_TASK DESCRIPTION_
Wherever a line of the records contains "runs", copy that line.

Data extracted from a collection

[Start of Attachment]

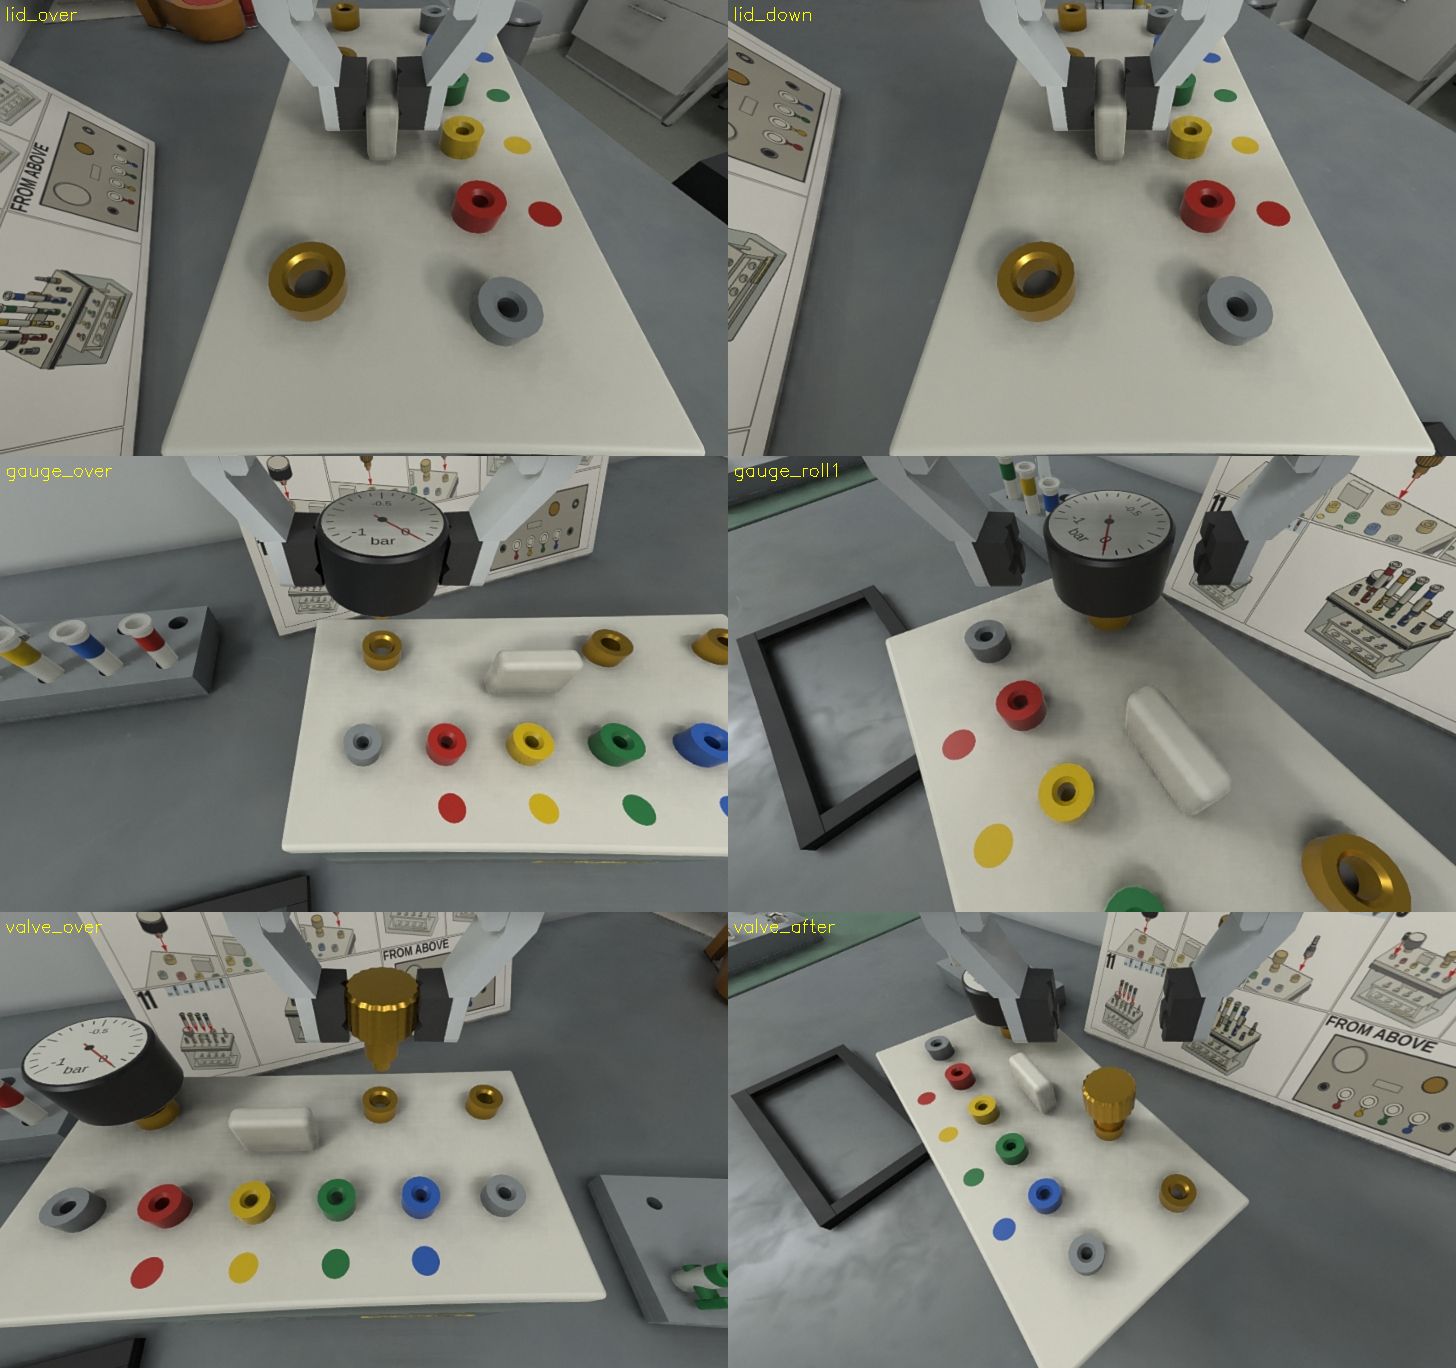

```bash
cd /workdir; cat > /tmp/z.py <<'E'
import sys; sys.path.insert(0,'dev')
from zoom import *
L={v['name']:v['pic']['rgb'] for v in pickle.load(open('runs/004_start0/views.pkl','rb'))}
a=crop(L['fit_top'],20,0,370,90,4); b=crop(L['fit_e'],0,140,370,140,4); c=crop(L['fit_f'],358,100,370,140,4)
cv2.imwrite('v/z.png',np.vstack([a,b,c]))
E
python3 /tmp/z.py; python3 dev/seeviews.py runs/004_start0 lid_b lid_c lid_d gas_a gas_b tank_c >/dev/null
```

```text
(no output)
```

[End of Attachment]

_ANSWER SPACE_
L={v['name']:v['pic']['rgb'] for v in pickle.load(open('runs/004_start0/views.pkl','rb'))}
python3 /tmp/z.py; python3 dev/seeviews.py runs/004_start0 lid_b lid_c lid_d gas_a gas_b tank_c >/dev/null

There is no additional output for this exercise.